EMI has been named the Number One record label of 2024.
The Universal Music UK label topped the market share rankings with a 10.5 per cent share of combined consumption, according to data from the Official Charts Company (via Music Week).
It was also the corporate group market leader with a year-on-year consumption growth of 10 per cent and a market share of 36.2 per cent. Sony Music and Warner Music followed in second and third place respectively.
2024 was the third consecutive year that EMI Records had come out on top thanks to sales such as Taylor Swift‘s ‘The Tortured Poets Department‘, which shifted 254,241 copies in the first six months of 2024 and ended the year on 783,820 units, making it their biggest seller.
RCA came in second for combined consumption in 2024 with a 10 per cent share and it was the market leader based on track streams with a 10.8 per cent share.

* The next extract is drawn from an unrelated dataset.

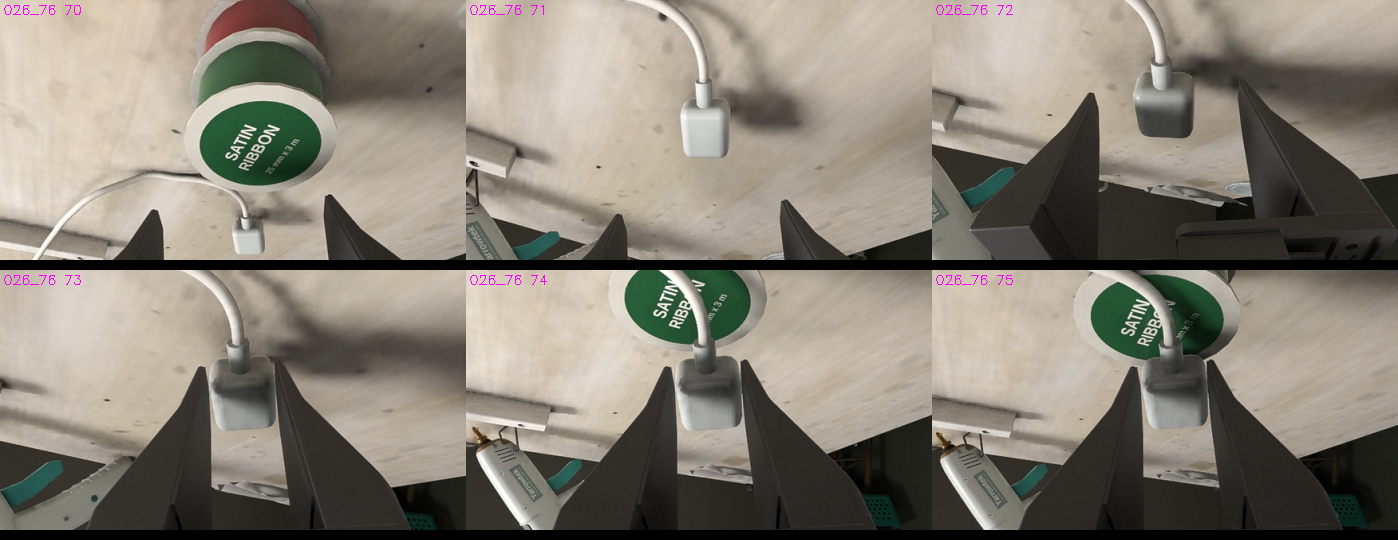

The label enjoyed domestic breakthrough success with BRIT Rising Star winner Myles Smith, whose single ‘Stargazing’ clocked up 1,012,699 sales and was as the 12th biggest track of 2024. Beyoncé‘s album ‘Cowboy Carter‘ also shifted 137,499 units while single ‘Texas Hold ‘Em’ clocked up 959,373 units.
Polydor was third on combined consumption with a 9.9 per cent share thanks to the likes of Sabrina Carpenter‘s ‘Short n’ Sweet‘ which totalled 372,956 units. Her three chart-topping singles – ‘Espresso’, ‘Please Please Please’ and ‘Taste – were among the biggest of the year with huge numbers.
Island Records also had a good year thanks to releases from Noah Kahan, Hozier and Chappell Roan as did Parlophone, with Coldplay‘s ‘Moon Music‘ and Warner Records due to Dua Lipa‘s third album ‘Radical Optimism‘.
Warner Music’s Atlantic label enjoyed success too following the success of Charli XCX‘s ‘Brat‘ album, which became a cultural phenomenon.
It comes after the consumption of UK-recorded music saw a substantial increase in 2024, according to figures from the British Phonographic Industry (BPI), earlier this week. Part of the success of UK music was attributed to an unrivalled rise and support for women in the industry, led by the likes of Charli XCX among others.
For the first time since 1994, sales of physical albums sales saw a year-on-year increase by 1.4 per cent, marking the 17th consecutive rise in vinyl purchases – this was forecast last July, when it was reported that sales would see an increase for the first time in 20 years.
This takes the vinyl market to a three-decade high, with sales up 9.1 per cent to 6.7million units. However, the sale of physical CDs have continually declined 2.9 per cent, though this is offset by vinyl’s increase.
While classic releases remain a fixture in the revival of vinyl culture, eight of 2024’s Top 10 vinyl record sales are new releases from the likes of Taylor Swift, Fontaines D.C., Chappell Roan, Charli XCX, Coldplay, The Cure and more.
‘Brat’ was also named as the Album of the Year by NME. “‘Brat’ as cultural sensation was a sight to behold, to be sure. But ‘Brat’ as an album – the record at the core of the rollout, the music beneath the marketing – is quite simply exceptional,” NME noted.